Los pacientes se miran desconcertados, luego vuelven a observar la puerta, por donde sigue llegando su voz. Grita más fuerte de lo que sería necesario si los negros no anduvieran más o menos cerca de él. Parece que estuviera por encima de ellos, que les hablara de arriba abajo, como si flotara en el aire a treinta metros, apabullando desde allí arriba a los que están en el suelo. Parece todo un hombre. Le oigo avanzar por el pasillo y por sus pisadas parece todo un hombre, y desde luego no se arrastra; lleva chapas de hierro en los tacones y los hace rechinar sobre el piso como si fueran herraduras. Aparece en la puerta, se detiene, se mete los pulgares en los bolsillos, y, con las botas muy separadas, se queda allí, de pie, con todas las miradas fijas en él.

– Hola, amigos.

Sobre su cabeza pende de un hilo un murciélago de papel, de esos que se cuelgan la víspera de Todos los Santos; alarga el brazo y le da un golpecito que lo hace girar.

– Bonito día.

Habla como solía hacerlo Papá, con voz fuerte y llena de encono, pero no tiene el mismo aspecto que Papá; Papá era de pura raza india -un jefe- y duro y reluciente como la caja de un fusil. Este tipo es pelirrojo con largas patillas rojas y una masa de rizos que asoman bajo su gorra, debería haberse cortado el pelo hace tiempo, y es tan ancho como alto era Papá, tiene una ancha mandíbula y también son anchos sus hombros y su pecho, luce una ancha y blanca sonrisa diabólica, y su dureza no es como la de Papá, resulta duro en el mismo sentido en que es dura una pelota de béisbol bajo el cuero rasposo. Una cicatriz le cruza la nariz y una mejilla, alguien debió darle un buen puñetazo en una riña, y todavía lleva los puntos en la herida. Sigue ahí de pie, esperando, y cuando nadie da señales de querer decirle nada se pone a reír. Nadie sabría decir exactamente por qué se ríe; no ha ocurrido nada divertido. Pero no se ríe de la misma manera que el de Relaciones Públicas, su risa es espontánea y sonora y brota de su ancha boca abierta y se va extendiendo en anillos cada vez más amplios hasta estrellarse contra todas las paredes de la galería. No es como la risa de ese gordo de Relaciones Públicas. Es una risa genuina. De pronto me doy cuenta de que es la primera risa que oigo en muchos años.

Sigue ahí, de pie, nos mira, se balancea sobre sus botas y ríe y ríe. Entrelaza los dedos sobre el vientre, sin sacar los pulgares de los bolsillos. Y puedo ver cuan grandes y rugosas son sus manos. Todos los de la galería, pacientes, personal y demás, todos, se han quedado anonadados con su presencia y su risa. Nadie hace un gesto para interrumpirle, nadie dice nada. Sigue riendo hasta que no puede más y entra en la sala de estar. Incluso cuando no se ríe, la risa sigue flotando a su alrededor, como flota el sonido de una gran campana que acaba de tañer en aquel momento; la risa está en sus ojos, en su forma de sonreír y de fanfarronear, en su modo de hablar.

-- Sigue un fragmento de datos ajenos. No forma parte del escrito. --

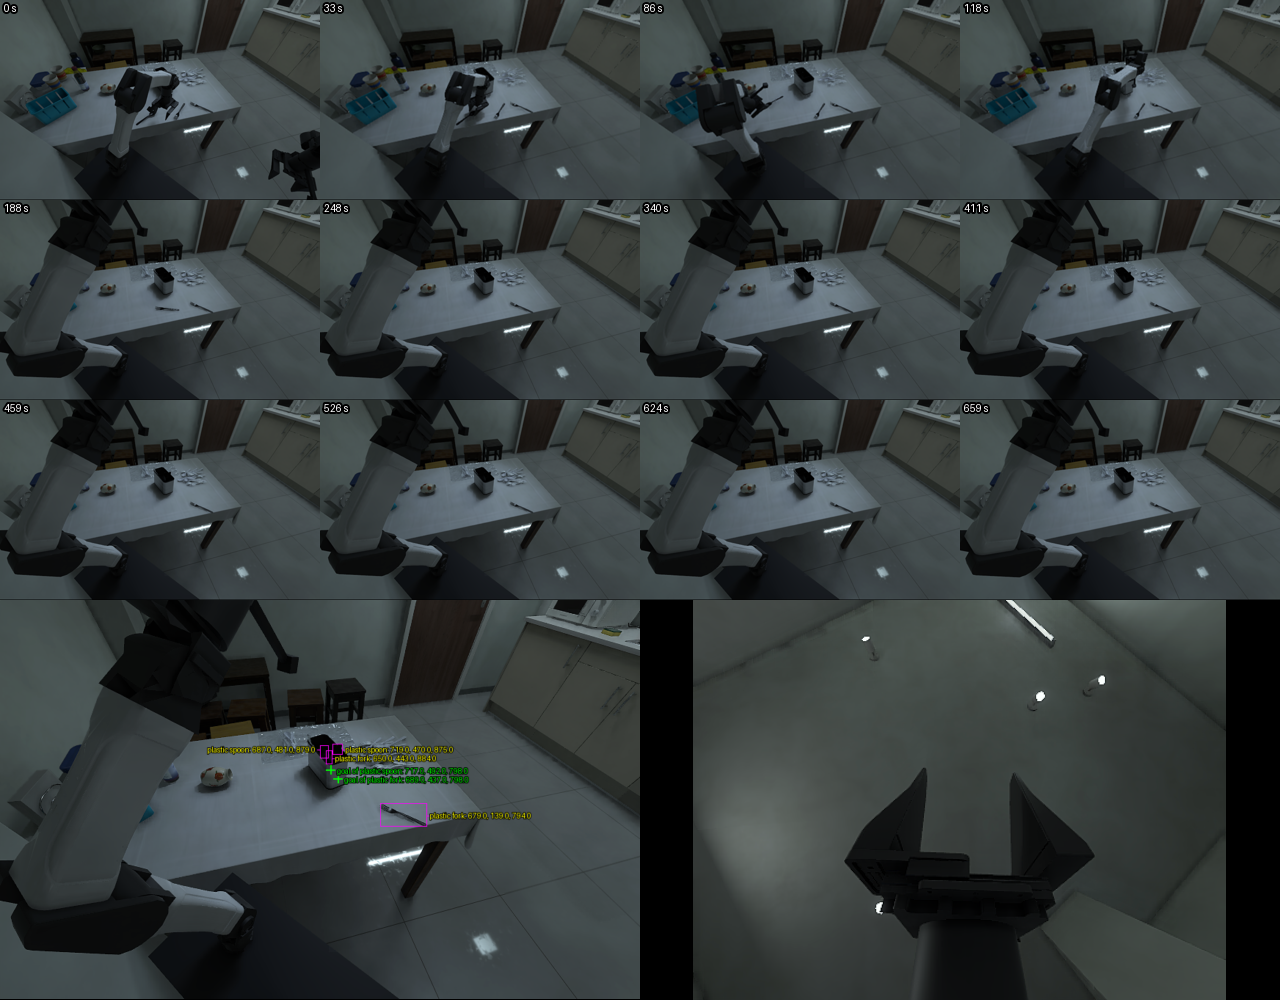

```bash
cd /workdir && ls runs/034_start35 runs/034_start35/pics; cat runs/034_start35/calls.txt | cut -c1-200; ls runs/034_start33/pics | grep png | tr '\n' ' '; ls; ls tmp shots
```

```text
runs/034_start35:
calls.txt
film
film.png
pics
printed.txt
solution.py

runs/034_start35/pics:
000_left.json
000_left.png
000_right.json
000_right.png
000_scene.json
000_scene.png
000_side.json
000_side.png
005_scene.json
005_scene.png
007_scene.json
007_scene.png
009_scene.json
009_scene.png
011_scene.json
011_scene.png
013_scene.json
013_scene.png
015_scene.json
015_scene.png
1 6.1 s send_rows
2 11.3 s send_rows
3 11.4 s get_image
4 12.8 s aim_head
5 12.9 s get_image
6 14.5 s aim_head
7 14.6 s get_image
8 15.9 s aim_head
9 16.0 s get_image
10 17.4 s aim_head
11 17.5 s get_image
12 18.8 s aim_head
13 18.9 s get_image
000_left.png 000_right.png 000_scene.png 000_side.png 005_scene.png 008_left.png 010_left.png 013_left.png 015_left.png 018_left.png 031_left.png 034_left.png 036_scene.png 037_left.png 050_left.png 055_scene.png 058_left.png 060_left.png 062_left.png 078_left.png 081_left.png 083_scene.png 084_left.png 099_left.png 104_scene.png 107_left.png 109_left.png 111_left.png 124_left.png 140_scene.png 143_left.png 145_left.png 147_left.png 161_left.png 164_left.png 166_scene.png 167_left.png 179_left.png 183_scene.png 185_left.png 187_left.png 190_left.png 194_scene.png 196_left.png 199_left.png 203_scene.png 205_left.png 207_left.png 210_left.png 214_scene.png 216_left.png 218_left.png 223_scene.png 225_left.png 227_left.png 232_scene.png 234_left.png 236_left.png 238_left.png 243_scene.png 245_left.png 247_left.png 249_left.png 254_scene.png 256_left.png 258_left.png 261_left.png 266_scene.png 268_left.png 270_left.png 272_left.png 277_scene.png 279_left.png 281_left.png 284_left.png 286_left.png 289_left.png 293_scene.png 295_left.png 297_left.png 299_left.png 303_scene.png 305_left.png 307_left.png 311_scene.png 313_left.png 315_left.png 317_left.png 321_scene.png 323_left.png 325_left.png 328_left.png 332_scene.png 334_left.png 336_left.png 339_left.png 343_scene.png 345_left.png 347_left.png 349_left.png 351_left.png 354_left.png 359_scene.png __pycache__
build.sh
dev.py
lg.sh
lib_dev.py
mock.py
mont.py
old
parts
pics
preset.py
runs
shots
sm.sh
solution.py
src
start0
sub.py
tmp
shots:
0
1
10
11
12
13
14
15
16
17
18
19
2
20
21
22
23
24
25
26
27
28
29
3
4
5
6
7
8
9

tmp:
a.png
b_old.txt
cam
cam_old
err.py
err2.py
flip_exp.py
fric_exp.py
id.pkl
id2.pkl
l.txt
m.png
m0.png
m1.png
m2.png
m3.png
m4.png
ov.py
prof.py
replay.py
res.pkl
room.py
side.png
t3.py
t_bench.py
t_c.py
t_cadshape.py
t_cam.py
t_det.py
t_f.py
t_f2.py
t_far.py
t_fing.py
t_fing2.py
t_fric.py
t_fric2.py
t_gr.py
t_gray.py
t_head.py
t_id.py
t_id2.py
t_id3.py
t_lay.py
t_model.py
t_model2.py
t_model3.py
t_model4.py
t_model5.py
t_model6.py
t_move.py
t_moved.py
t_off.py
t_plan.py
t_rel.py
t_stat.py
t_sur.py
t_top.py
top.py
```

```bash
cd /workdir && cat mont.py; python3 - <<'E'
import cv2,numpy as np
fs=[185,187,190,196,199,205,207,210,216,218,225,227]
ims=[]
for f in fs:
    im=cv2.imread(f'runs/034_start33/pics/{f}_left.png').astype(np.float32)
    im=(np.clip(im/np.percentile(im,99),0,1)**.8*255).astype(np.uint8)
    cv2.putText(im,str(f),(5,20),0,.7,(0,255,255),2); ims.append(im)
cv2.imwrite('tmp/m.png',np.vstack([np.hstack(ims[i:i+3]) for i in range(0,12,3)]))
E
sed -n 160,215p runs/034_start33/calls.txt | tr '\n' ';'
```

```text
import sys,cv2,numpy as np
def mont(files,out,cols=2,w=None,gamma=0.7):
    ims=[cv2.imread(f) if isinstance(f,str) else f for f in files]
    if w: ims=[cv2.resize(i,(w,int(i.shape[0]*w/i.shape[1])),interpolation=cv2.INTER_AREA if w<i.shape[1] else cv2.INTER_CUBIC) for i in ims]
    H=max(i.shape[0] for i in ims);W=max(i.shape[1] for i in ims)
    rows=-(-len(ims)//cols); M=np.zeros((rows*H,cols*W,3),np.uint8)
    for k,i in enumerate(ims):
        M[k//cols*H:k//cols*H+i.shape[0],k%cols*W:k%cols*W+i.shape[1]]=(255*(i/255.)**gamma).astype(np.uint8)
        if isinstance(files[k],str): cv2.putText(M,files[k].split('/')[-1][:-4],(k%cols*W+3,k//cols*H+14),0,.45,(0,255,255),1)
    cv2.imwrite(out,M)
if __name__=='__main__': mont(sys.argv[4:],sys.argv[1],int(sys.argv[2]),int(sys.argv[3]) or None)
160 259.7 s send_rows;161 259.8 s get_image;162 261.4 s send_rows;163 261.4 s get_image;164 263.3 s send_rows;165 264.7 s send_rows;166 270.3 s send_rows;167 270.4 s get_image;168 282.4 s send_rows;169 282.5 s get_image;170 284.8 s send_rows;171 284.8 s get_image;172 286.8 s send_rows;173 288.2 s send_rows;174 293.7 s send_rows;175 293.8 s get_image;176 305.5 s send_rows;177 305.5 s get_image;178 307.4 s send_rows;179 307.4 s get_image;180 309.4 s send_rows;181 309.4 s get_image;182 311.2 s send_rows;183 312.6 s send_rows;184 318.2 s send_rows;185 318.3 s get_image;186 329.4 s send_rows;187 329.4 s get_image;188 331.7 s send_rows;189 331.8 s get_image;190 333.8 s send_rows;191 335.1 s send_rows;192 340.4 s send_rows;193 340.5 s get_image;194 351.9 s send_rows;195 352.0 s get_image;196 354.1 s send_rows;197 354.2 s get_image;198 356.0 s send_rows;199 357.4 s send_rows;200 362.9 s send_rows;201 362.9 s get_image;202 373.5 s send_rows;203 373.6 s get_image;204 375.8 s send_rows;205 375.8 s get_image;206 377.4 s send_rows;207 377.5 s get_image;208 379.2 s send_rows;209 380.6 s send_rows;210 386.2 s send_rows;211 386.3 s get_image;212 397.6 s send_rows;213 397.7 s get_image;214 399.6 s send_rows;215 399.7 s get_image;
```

– Me llamo McMurphy, amigos, R. P. McMurphy, y me vuelvo loco por el juego.

Parpadea y canturrea una cancioncilla:

– … y dondequiera que encuentro una baraja apuesto mi dinero -y vuelve a reír.

Se acerca a una de las mesas donde juegan, mira las cartas de un Agudo, las repasa con su grueso dedo y hace una mueca al ver la mano y sacude la cabeza.

– Sí señor, a eso he venido a esta casa, a animar un poco las cosas en las mesas de juego. En el Centro de Trabajo de Pendleton ya no quedaba nadie que pudiera alegrarme un poco la vida, conque fui y pedí un traslado, eso es. Necesitaba sangre nueva. ¡Eh!, mirad a éste, mirad cómo enseña sus cartas a los cuatro vientos; ¡caramba!, voy a esquilaros como a ovejas.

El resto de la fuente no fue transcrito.